Autour du centre, on trouve des jeunes qui se présentent comme des « facilitateurs ». Moyennant un paiement d’argent et avec la complicité d’un agent en interne, ces « facilitateurs » approchent les usagers qui ne veulent pas faire le rang ou n’ont pas le temps de le faire, en vue de leur faciliter les démarches administratives. Ces « facilitateurs » profitent des occasions qui leur sont offertes ou usent de divers stratagèmes pour accéder à l’intérieur du CGI. « J’étais là hier, on m’a demandé de passer aujourd’hui (…) J’ai rendez-vous avec un tel ou une telle (…) C’est M. X qui m’a appelé ». Ce sont autant d’astuces qu’utilisent les « facilitateurs » pour avoir accès aux bureaux.
Un seul « facilitateur » peut avoir sous les bras, plusieurs dossiers. Imperturbables, ces jeunes n’ont cure du tort qu’ils causent aux autres usagers. Ils sont d’ailleurs accusés par bon nombre de personnes dans la file d’attente, d’être à la base de leur malheur. Des accusations qu’ils réfutent en bloc. « Mon vieux, ici, chacun est venu chercher son argent. C’est le business. Comment pouvons-nous influencer une organisation avec les corps habillés qui sont là ? Avant, c’était facile. Mais ce n’est plus le cas. Des gens nous remettent leurs documents qu’on dépose. Quand leurs tours arrivent, on les appelle. C’est tout », se dédouane M.N, 25 ans, qui dit vivre essentiellement de cette activité.
Arrivé à 11h, ce vendredi, un couple d’origine asiatique, échange avec un des « facilitateurs » avant de foncer directement vers la porte d’entrée. Le couple s'entretient quelques instants avec le portier, puis est introduit à l’intérieur du centre. Ce n’est pas passé inaperçu. La grogne des autres usagers reprend de plus belle. Des éclats de voix montent et contraignent les responsables des lieux à autoriser encore une quinzaine de personnes à accéder à la grande salle.

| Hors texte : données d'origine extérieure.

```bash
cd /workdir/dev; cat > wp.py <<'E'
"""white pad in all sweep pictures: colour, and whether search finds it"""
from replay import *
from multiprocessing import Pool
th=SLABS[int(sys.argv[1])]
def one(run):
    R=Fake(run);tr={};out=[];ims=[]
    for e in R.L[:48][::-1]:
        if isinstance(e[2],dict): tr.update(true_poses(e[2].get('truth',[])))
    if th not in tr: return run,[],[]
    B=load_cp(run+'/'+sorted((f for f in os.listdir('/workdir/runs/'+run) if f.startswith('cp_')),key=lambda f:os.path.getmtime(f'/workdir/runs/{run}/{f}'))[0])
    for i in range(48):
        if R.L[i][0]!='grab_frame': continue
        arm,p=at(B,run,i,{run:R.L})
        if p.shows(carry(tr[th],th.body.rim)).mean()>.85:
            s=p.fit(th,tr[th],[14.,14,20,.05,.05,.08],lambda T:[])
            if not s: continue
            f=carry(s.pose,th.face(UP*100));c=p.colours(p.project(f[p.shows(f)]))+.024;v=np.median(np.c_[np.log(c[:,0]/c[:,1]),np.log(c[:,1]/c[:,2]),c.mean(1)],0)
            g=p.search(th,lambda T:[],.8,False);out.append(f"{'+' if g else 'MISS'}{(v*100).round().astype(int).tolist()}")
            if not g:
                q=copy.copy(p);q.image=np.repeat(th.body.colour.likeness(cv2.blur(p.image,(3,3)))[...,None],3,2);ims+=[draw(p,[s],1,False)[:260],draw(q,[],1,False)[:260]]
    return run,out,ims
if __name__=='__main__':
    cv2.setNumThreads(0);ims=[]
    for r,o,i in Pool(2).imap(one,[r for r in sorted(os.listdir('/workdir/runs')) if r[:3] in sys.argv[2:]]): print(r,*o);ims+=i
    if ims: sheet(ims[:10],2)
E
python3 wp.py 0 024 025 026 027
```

Il est 16 h 46 mn, lorsque les travailleurs désertent les lieux, abandonnant à leur sort, les usagers qui n’ont pu avoir accès à l’intérieur du centre. Cette fois, les responsables les somment de quitter les lieux. Rendez-vous leur est donné pour le lundi matin. Cependant, une liste est dressée pour faire respecter l'ordre, ce jour-là. Ce sont des hommes et femmes abattus pour n’avoir pas eu satisfaction, qui quittent les lieux. Une journée entière perdue !
Le lundi 14 août 2023, debout depuis 5h du matin, nous voici à nouveau en route pour le centre de Cocody, Angré. Il est 6 h 15 mn, lorsque le taxi que nous avons emprunté, nous dépose devant des locaux encore fermés. À cette heure de la journée, la mobilisation est déjà forte. Les deux bâches dressées pour accueillir les candidats, sont pleines de monde. L’ouverture est pourtant prévue pour 7 h 45 mn et la fermeture à 16 h 45 mn.